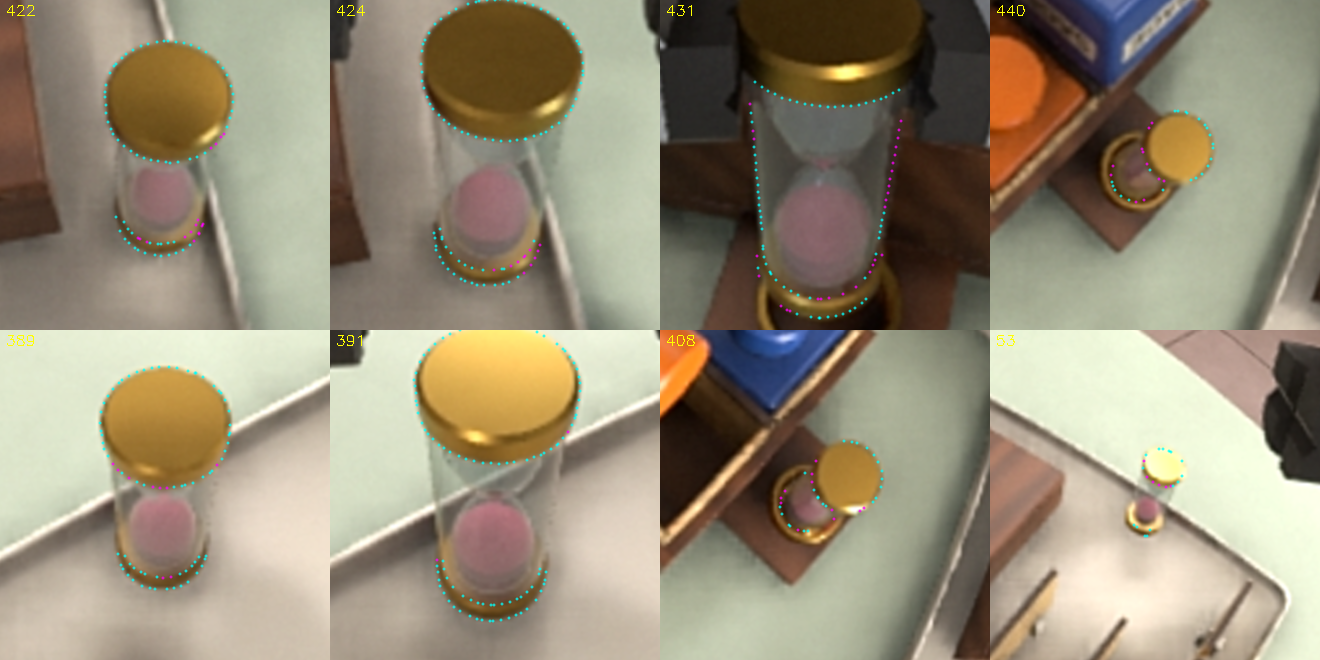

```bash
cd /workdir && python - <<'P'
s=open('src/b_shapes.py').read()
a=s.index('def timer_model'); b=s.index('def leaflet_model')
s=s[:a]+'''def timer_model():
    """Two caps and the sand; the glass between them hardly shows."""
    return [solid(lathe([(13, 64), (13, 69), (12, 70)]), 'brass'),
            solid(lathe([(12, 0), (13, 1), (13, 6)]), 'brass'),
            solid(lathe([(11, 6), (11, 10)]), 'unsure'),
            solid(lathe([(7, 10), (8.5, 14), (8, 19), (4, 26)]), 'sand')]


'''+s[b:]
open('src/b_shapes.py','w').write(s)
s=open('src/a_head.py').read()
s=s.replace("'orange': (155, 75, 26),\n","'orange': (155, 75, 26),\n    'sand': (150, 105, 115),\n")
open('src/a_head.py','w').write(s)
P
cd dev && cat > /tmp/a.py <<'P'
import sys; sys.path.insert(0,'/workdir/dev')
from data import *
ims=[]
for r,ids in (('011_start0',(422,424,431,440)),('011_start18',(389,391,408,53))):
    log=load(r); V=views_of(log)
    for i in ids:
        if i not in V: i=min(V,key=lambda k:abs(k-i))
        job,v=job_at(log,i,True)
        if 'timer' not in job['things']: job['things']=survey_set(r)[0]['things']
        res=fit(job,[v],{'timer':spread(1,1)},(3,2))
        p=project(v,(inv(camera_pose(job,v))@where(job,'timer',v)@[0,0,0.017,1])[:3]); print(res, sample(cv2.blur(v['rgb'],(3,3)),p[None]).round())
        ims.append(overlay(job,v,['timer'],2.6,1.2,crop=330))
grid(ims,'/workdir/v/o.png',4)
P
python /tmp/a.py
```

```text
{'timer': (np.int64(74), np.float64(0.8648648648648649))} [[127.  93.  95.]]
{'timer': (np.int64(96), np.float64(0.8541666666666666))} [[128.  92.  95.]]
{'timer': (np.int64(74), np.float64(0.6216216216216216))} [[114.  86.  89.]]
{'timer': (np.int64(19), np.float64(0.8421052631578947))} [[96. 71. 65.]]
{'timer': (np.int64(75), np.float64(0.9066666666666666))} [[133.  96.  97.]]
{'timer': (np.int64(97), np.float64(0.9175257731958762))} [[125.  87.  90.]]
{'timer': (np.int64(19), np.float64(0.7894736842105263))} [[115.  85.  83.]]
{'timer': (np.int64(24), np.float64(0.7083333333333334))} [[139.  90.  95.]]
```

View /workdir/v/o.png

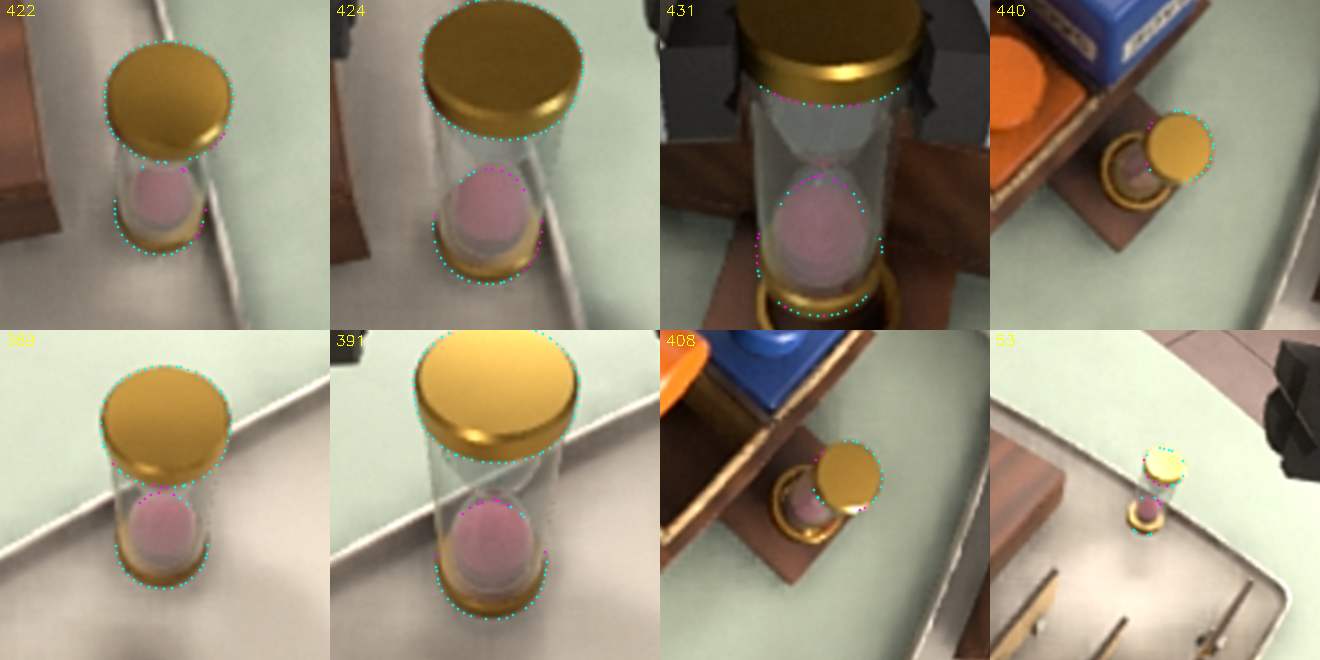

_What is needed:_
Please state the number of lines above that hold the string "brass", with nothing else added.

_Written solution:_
2